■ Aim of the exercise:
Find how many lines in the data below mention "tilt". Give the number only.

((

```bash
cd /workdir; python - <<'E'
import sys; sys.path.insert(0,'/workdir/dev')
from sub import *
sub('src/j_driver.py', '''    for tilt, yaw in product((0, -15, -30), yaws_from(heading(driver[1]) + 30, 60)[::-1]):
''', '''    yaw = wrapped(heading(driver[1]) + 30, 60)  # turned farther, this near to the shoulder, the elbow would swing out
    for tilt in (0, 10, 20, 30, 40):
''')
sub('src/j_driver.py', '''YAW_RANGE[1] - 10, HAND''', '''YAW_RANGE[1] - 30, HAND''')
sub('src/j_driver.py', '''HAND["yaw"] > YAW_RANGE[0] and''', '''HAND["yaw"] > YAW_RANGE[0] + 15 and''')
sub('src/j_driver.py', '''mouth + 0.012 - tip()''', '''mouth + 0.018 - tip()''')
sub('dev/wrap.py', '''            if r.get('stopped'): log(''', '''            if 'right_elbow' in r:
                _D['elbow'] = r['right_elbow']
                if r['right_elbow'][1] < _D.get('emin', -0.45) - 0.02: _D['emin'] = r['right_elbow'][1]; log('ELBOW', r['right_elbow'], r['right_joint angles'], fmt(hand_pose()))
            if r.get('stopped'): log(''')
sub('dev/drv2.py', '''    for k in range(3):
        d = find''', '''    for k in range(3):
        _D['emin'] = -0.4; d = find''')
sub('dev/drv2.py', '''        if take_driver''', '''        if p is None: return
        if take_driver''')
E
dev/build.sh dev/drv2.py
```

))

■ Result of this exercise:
2